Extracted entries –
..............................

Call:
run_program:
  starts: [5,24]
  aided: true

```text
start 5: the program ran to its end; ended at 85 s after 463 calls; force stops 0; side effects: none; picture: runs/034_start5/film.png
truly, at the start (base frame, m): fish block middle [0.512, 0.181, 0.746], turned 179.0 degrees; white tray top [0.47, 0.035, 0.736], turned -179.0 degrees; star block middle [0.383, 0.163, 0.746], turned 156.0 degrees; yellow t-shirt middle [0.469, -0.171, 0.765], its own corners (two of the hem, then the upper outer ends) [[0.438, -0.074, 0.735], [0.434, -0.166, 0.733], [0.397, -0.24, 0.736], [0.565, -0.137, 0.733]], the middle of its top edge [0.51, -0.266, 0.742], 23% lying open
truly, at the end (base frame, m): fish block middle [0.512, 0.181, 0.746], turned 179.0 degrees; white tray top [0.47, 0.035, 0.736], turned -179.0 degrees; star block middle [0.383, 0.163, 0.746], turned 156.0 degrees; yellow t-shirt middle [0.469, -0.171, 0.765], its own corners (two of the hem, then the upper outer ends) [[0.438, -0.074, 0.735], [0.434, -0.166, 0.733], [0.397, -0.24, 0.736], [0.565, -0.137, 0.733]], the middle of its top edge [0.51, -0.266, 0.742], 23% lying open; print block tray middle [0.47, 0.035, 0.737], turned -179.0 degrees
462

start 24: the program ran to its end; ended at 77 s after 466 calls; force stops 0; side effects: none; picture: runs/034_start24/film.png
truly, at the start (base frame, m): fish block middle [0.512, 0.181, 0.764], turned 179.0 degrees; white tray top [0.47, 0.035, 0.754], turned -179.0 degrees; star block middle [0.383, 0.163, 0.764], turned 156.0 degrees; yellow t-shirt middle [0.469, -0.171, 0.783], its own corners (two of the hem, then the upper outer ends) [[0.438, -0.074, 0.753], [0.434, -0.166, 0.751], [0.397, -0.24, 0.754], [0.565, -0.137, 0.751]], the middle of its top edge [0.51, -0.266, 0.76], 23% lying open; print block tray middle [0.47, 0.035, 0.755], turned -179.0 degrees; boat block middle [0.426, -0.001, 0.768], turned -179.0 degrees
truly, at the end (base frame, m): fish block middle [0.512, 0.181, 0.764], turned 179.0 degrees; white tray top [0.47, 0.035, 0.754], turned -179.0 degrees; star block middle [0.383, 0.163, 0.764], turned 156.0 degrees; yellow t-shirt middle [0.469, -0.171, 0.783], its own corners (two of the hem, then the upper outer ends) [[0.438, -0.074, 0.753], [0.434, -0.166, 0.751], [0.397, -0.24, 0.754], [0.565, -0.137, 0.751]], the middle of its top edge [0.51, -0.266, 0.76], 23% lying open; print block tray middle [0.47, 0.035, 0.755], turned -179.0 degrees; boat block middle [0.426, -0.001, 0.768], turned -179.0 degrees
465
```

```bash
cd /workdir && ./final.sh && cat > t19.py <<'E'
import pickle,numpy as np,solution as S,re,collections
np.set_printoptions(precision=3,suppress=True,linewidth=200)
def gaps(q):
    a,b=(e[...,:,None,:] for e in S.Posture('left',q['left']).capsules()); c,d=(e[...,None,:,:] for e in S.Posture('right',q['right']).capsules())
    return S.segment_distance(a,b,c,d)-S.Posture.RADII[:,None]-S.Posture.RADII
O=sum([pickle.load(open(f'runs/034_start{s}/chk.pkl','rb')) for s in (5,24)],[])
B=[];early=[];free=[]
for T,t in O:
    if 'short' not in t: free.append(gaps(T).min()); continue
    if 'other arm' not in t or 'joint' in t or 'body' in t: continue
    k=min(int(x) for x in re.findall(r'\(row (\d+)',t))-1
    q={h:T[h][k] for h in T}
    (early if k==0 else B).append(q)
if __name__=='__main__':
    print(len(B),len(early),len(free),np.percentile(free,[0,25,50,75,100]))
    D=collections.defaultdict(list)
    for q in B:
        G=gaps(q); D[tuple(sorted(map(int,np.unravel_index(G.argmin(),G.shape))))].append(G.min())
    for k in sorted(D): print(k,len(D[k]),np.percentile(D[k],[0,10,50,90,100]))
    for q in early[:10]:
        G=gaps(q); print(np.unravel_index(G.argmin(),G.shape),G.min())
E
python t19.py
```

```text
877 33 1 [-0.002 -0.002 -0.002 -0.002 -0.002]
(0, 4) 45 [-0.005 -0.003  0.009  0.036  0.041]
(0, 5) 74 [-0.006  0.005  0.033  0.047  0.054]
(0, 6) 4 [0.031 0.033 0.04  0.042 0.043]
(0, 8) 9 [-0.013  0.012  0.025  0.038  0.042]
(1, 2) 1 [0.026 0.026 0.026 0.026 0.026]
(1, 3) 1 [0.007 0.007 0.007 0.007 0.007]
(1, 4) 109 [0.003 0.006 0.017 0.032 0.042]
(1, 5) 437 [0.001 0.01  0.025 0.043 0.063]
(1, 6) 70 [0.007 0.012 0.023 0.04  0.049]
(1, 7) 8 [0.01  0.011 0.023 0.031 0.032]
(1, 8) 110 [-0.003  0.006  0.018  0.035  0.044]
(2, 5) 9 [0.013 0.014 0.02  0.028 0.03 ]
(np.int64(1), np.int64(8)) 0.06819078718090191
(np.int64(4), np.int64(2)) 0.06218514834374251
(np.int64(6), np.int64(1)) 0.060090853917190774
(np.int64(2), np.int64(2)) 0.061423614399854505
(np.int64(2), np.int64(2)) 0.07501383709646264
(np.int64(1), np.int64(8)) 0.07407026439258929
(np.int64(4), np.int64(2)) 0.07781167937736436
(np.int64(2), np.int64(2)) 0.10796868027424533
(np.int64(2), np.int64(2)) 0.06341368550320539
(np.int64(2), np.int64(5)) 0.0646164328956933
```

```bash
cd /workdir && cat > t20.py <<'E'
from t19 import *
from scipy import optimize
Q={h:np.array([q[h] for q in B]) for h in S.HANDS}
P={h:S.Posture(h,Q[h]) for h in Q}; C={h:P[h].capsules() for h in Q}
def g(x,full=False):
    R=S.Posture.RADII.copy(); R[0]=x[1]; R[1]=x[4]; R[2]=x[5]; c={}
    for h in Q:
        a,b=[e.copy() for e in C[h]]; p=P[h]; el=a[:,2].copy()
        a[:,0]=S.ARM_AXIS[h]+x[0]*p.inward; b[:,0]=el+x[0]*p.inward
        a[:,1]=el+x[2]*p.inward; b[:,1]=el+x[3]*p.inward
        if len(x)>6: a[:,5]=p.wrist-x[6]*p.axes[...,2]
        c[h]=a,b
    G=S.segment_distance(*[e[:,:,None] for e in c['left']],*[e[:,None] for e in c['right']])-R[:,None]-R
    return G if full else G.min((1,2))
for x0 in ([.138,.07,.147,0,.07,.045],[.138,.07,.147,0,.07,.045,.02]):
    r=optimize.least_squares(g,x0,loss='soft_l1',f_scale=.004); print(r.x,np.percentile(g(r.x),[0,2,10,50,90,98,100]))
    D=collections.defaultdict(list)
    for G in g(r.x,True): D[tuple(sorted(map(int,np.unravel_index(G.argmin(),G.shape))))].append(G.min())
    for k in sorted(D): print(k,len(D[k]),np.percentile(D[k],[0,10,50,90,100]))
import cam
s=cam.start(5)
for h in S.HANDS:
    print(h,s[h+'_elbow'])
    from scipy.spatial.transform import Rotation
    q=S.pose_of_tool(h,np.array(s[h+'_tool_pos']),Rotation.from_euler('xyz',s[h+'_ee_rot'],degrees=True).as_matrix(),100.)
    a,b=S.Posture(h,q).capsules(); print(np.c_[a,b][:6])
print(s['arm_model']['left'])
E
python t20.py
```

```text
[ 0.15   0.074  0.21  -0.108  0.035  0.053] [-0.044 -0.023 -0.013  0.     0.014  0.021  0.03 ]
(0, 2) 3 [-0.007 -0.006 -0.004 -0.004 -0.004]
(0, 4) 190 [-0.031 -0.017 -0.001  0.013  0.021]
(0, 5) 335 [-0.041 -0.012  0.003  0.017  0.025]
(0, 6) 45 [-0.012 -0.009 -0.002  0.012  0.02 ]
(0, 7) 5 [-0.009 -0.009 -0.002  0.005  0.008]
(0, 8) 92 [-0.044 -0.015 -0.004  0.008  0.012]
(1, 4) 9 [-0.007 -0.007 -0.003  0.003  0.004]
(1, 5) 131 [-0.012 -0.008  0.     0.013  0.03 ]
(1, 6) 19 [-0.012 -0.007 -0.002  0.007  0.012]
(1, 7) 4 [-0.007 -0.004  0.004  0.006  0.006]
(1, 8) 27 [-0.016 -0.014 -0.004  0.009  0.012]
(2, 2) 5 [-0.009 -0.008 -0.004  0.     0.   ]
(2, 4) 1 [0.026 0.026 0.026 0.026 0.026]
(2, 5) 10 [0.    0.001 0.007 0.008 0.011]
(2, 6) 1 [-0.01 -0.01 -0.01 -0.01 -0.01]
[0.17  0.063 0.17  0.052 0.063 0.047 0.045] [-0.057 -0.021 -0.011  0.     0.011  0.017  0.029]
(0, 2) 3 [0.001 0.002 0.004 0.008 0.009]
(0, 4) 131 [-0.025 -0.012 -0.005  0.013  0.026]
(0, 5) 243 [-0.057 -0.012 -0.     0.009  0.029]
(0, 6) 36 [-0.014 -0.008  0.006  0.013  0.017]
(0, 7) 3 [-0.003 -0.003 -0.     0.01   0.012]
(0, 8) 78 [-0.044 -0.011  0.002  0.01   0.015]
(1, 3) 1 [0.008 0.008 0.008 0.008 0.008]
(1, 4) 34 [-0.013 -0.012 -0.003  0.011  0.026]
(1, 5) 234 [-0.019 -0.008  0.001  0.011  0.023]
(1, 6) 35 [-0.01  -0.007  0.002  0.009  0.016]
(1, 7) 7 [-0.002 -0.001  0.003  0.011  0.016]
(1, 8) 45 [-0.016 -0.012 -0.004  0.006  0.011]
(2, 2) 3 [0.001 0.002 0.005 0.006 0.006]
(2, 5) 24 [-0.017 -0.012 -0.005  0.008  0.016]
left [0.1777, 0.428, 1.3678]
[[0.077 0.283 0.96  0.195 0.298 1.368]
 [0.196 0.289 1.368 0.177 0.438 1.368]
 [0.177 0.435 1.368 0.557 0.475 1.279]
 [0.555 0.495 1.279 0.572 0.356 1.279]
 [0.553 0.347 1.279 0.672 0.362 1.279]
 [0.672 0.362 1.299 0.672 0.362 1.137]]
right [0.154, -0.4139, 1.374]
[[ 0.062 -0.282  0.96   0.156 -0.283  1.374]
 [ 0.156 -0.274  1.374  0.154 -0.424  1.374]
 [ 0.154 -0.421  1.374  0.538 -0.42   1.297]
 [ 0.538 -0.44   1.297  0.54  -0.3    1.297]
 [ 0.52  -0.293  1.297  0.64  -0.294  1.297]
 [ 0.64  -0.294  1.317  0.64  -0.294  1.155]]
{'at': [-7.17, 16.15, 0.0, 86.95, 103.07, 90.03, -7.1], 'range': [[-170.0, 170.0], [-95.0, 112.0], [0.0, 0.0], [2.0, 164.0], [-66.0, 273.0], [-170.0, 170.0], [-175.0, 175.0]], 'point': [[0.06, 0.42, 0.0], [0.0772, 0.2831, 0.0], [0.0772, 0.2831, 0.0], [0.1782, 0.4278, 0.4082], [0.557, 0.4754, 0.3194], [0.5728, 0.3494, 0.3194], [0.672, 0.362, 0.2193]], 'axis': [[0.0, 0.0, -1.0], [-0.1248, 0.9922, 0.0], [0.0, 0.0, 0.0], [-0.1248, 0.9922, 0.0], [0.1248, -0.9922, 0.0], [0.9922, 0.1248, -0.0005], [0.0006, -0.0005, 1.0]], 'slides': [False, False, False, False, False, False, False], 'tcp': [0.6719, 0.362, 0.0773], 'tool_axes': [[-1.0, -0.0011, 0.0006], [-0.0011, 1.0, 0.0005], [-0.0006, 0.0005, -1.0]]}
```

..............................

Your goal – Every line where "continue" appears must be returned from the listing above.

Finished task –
    if 'short' not in t: free.append(gaps(T).min()); continue
    if 'other arm' not in t or 'joint' in t or 'body' in t: continue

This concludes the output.